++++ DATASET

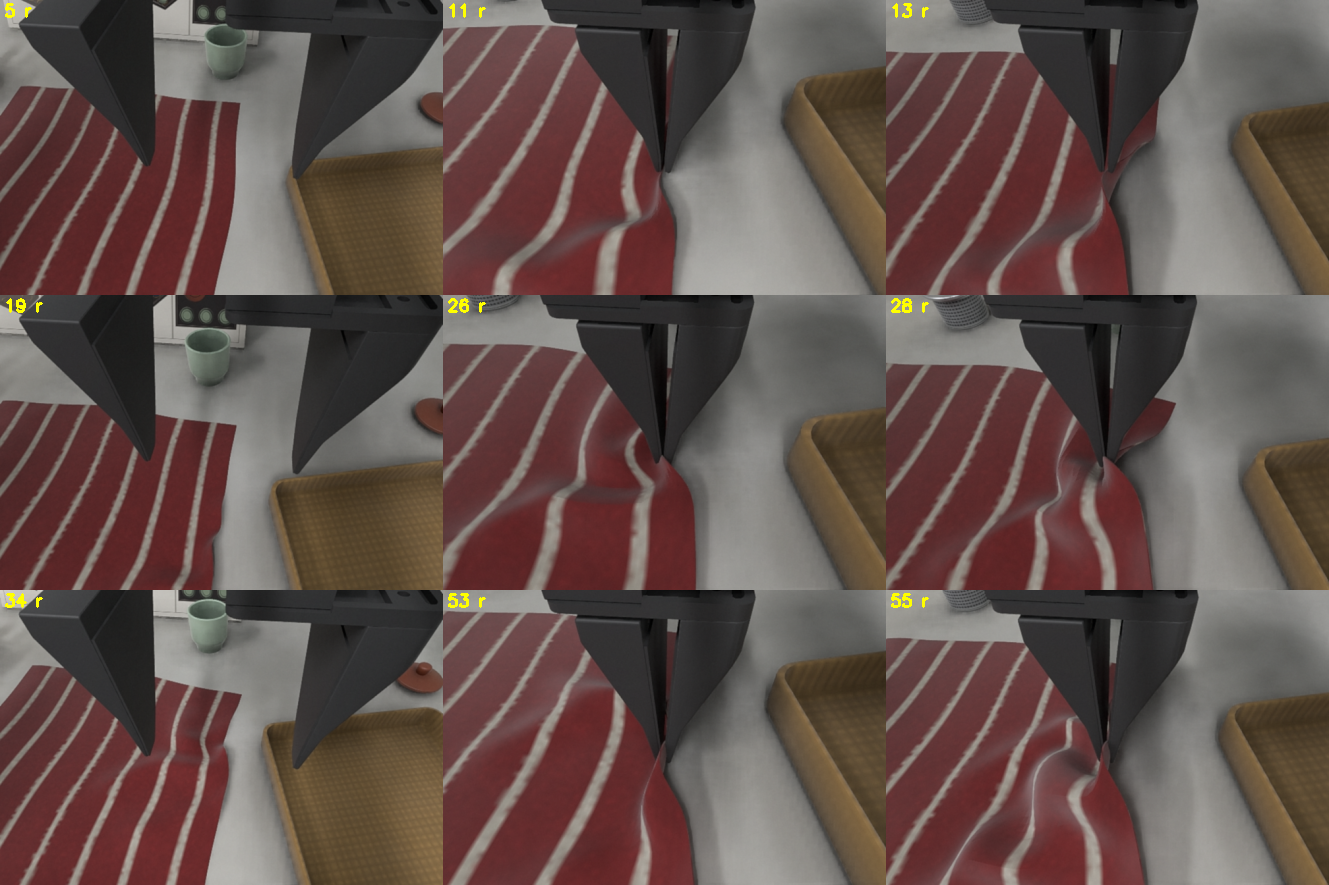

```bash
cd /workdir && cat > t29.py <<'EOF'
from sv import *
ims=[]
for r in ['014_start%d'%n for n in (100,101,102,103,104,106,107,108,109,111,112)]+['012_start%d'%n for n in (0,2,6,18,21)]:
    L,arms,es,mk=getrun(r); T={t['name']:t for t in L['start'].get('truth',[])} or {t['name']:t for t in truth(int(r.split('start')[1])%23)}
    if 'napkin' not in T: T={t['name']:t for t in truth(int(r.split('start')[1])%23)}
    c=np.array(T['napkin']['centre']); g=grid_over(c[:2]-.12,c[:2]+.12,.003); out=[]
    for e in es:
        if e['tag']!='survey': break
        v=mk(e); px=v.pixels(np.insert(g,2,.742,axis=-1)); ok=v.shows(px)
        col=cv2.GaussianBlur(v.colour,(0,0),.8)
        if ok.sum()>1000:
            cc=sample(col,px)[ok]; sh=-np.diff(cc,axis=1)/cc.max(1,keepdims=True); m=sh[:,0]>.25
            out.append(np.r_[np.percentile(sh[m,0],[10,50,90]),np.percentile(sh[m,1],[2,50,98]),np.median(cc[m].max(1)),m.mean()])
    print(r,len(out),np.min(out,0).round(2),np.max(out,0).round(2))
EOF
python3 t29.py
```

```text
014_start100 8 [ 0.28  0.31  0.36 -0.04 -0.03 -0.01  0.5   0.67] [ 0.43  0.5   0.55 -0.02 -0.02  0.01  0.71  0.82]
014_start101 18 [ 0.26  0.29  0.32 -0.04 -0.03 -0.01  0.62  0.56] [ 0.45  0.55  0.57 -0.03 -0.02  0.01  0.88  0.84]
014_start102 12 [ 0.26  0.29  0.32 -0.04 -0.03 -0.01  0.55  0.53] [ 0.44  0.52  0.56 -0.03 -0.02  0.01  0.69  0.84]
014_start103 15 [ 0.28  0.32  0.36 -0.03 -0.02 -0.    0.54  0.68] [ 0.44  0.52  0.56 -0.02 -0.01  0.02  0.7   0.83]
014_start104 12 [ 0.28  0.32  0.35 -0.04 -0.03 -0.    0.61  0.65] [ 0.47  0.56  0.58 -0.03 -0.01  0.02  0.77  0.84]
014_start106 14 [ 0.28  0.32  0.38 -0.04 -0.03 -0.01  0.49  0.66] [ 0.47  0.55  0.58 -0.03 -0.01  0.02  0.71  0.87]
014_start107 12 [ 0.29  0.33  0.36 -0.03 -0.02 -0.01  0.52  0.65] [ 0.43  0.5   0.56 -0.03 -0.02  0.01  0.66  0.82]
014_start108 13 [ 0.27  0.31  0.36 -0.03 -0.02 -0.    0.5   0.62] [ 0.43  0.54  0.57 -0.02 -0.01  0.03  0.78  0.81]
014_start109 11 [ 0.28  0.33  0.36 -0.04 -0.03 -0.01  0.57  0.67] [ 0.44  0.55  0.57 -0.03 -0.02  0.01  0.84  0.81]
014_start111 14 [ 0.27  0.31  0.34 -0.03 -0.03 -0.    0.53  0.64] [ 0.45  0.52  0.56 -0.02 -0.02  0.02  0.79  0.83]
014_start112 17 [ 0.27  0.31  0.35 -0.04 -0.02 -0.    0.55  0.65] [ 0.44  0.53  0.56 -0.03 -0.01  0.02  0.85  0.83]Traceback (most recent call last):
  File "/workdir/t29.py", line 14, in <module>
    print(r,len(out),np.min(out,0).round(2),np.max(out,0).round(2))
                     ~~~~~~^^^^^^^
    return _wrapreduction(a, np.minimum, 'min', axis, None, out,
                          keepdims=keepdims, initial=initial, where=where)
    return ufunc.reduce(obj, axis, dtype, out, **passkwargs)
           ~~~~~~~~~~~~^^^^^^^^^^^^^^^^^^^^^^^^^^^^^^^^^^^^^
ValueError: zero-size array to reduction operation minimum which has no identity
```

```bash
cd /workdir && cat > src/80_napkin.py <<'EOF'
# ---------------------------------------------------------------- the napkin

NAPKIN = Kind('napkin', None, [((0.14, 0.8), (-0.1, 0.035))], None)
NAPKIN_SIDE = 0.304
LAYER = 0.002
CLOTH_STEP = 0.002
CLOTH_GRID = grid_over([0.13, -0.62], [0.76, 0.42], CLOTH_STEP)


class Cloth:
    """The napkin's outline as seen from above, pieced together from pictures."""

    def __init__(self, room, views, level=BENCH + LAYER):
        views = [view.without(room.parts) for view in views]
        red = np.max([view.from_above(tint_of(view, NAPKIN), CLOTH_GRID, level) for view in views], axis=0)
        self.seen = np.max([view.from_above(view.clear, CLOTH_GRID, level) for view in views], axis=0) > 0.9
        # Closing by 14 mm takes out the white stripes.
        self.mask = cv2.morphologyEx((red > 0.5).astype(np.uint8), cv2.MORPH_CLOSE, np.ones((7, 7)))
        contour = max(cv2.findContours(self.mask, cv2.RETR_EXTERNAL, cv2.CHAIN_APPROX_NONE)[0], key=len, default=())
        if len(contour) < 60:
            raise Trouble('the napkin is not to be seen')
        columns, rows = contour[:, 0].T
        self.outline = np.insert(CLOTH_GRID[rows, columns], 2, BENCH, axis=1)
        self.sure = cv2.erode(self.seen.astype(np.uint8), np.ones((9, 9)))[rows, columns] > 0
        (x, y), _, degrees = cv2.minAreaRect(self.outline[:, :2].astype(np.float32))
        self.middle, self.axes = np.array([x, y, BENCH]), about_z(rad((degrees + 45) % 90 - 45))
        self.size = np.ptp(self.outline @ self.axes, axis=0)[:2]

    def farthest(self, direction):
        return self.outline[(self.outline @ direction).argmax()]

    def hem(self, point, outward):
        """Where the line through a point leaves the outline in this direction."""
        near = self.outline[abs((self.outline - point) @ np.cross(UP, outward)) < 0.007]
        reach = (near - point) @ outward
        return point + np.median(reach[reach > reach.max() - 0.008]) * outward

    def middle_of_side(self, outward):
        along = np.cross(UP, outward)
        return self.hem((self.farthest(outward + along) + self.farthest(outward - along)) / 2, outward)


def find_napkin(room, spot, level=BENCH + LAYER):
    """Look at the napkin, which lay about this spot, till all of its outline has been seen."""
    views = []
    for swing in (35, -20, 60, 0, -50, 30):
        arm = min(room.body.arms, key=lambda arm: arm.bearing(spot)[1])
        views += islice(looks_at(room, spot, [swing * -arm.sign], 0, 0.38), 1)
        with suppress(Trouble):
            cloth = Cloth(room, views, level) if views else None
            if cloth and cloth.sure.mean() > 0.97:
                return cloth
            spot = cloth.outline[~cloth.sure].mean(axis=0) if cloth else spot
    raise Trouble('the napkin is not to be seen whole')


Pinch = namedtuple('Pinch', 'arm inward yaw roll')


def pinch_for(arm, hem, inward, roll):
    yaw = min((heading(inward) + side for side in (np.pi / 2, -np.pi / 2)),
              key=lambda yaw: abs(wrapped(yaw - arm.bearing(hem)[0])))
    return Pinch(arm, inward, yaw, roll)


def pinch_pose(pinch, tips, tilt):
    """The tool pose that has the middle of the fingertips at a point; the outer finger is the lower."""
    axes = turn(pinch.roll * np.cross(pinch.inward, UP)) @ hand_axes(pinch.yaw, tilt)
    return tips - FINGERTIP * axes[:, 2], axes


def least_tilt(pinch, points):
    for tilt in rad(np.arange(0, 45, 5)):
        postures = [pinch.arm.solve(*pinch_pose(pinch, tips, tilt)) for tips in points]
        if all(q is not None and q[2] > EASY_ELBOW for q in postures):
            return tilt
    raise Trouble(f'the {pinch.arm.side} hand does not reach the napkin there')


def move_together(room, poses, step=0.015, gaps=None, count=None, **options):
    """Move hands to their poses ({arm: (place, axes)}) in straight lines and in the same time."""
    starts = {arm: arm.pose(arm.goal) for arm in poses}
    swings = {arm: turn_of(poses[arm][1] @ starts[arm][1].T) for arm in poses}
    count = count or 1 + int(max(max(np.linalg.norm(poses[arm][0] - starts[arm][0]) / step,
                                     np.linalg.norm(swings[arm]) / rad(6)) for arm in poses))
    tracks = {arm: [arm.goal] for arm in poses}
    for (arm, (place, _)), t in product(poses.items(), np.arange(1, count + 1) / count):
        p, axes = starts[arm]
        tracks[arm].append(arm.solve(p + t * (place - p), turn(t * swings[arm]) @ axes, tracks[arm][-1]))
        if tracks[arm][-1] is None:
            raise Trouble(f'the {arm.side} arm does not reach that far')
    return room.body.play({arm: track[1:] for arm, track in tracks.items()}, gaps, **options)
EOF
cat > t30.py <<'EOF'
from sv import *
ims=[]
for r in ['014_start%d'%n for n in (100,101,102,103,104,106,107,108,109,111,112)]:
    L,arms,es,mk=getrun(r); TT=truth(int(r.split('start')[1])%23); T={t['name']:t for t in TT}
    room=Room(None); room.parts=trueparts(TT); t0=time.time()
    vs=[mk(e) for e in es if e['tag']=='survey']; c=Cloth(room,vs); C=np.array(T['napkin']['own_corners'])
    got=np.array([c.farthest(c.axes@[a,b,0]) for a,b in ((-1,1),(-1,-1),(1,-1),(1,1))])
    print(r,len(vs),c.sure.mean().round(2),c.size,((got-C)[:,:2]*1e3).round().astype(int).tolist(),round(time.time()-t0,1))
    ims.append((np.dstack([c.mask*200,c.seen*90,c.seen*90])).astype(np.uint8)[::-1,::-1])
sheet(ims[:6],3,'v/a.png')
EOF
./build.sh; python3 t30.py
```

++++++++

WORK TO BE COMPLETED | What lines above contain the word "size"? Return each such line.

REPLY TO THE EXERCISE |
ValueError: zero-size array to reduction operation minimum which has no identity
        self.size = np.ptp(self.outline @ self.axes, axis=0)[:2]
    print(r,len(vs),c.sure.mean().round(2),c.size,((got-C)[:,:2]*1e3).round().astype(int).tolist(),round(time.time()-t0,1))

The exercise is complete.